This totally reminds me of a day many moons ago, I was a very very young party chief that had to temporarily work for another seasoned party chief for a while, he had a nasty attitude to say the least.
I was hunting for a pin in sandy soil, it was down in Florida. Well, Mr. Nasty tells me to give him the metal detector and sorta snatched it a little, he waves it around a bit and hears a beep, grabs a spade and slams into the soft soil....boom, first strike he hit a capped off waterline and the cap shot off under pressure, we suddenly had a geyser on our hands, at least 15' tall, what a hoot friggin hilarious.
I like the cartoon Wendell, it is one of the better surveying cartoons I have ever seen!
"Box It"
We Can't Get There From Here
No, the other left
The South Arrow
If we're having a name recommendation contest, my entry would be "Four Hundredths".
Some good recommendations above.
Playing on the "Far Sides" name...."Far sights"?
I like "four-hundredths"...maybe "Four-hundredths off"?
off-line
long shot
Range lines
pincushions.
"Boundary Lines"'s nickname is a good comic strip name as well.
Maybe something else will hit me...
maybe something super simple like....
Field Notes
Thank you! I've already drawn 3 more. 🙂
Cool cartoon. I too think it is kinda Far Side ish. How about "Absence of Foresight"
I actually considered calling it 0.04'
To the Point
or
What's the Point
" Made To Measure " ?
" Yikes !"
Cheers
Derek
The North Side
Wendell,
Stay with what works,
BEER LEG !!!
Deral
Good cartoon.
"Crossed Hairs"?
"Topical Plummet"?
Cheers,
Henry
"Boundary Limits" or "Outside the Boundaries"? (Kind of a "far side" - type name too.

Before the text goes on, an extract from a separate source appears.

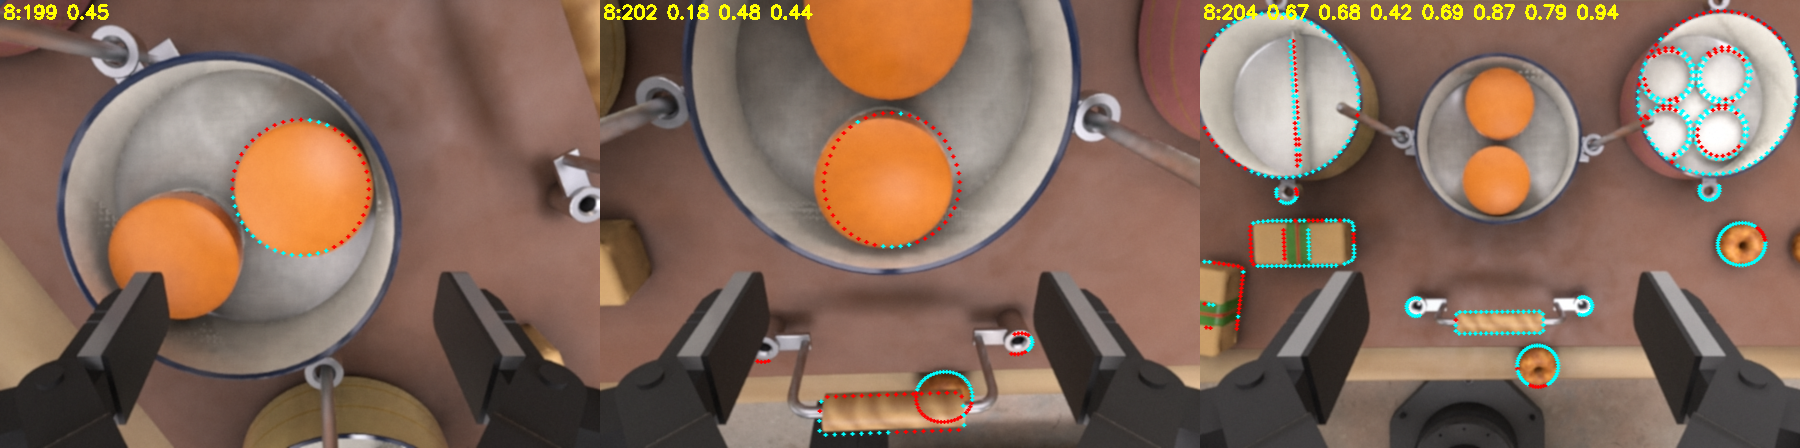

"The Contrary" is survey related. It's from the dedication by Curt Brown in Boundary Control and Legal Principles, 2nd Edition.
"This book is dedicated to William C. Wattles to whom "the contrary may be shown."
As I recall, the dedication was in reference to a rather critical review of Brown's 1st edition of BCLP written by Wattles in the ACSM journal, wherein Wattles criticized Brown for not including discussion of circumstances under which boundary location would be determined contrary to the general rules that Brown enumerated.
I think "The Contrary" would be a fitting title. But it might be that only older surveyors would catch the reference.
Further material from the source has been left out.